Los esfuerzos se orientan a sanar el psoas ilíaco, principal músculo flexor del muslo y encargado de la estabilización de la cadera. En un deporte tan dinámico como el tenis, con empleo constante del tren inferior, equivale a un pintor con lesión en la mano. Y con el paso del tiempo, con el desgaste de una pila de temporadas al hombro luchando por lo máximo, aumenta la necesidad de colocar al campeón entre algodones.

La condición física de Rafa

“Lógicamente la competición es muy exigente, a medida que pasan los años hay que tomar ciertas medidas. La condición física que Rafa tenía con 20 años es diferente a la que tiene con 32, después de una vida dedicada a la alta competición”, subraya Cotorro, que ha atendido la salud del balear durante gran parte de su vida en la élite. “Esto es algo lógico en el deporte profesional, igual que le sucede a Nadal le ocurre al resto de jugadores. Es cierto que el circuito es muy exigente y ahora, con la factura que el deporte va pasando a Rafa, se trata de regular la competición”.

En un circuito donde el 70% de los torneos se celebran sobre superficie dura, Cotorro coincide con la diana apuntaba por Nadal en la jornada de su adiós.

“Es obvio lo que está pasando en el circuito”, apunta el galeno, concorde en las reservas sobre el suelo. “Hay mucha gente que está lesionada, tanto en la parte alta del ránking como en la menos alta.

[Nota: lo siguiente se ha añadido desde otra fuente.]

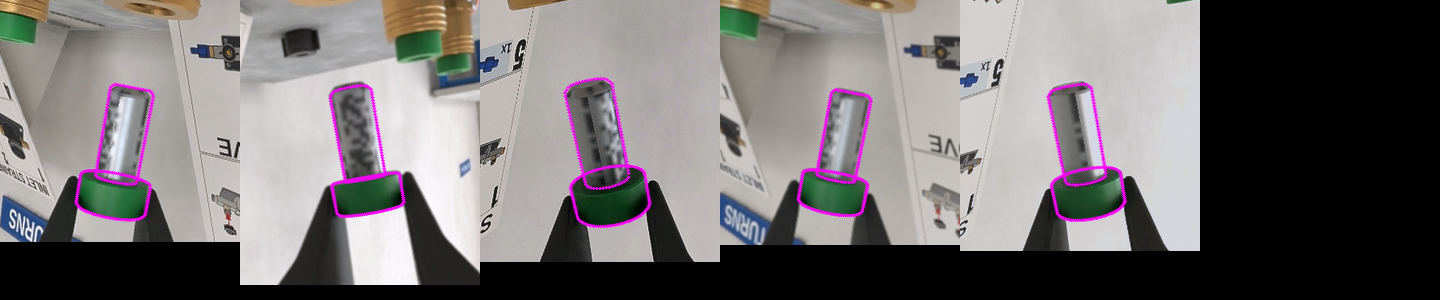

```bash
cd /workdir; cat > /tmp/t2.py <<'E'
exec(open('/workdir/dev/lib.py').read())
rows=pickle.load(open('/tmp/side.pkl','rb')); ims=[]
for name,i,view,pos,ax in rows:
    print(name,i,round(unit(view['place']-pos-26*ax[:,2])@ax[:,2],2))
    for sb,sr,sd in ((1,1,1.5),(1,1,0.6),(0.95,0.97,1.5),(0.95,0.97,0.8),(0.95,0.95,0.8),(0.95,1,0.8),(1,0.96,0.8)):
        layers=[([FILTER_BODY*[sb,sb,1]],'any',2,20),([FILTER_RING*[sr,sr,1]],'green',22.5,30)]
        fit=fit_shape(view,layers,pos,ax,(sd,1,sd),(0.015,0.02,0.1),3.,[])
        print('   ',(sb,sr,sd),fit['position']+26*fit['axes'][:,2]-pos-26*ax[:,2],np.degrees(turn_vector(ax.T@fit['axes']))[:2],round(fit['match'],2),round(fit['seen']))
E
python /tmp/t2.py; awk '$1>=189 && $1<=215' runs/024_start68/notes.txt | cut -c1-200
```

Los problemas de la superficie dura ya sabemos cuáles son: es un tipo de pista mucho más exigente para el cuerpo, que transfiere un gran impacto a las articulaciones y al organismo. Mucho más que una pista de tierra, es obvio. Esto es un aspecto en el que hay bastante unanimidad desde el punto de vista científico”.

“Luego ya otra cosa es que en el circuito sea difícil de cambiar. Las afirmaciones de Rafa tienen todo el sentido del mundo. Nosotros estamos intentando regular la competición, desgastar lo menos posible al deportista, pero también es muy difícil cuando estás ahí arriba”, reconoce Cotorro. “Puedes controlar mucho, pero al final es una batalla difícil de ganar por el cuerpo. Llevamos muchos años tratando el campo de la prevención, intentando ver qué se tiene que hacer para proteger al deportista. Tenemos que inculcar estas precauciones desde jóvenes porque el tenis nos está ganando la batalla”.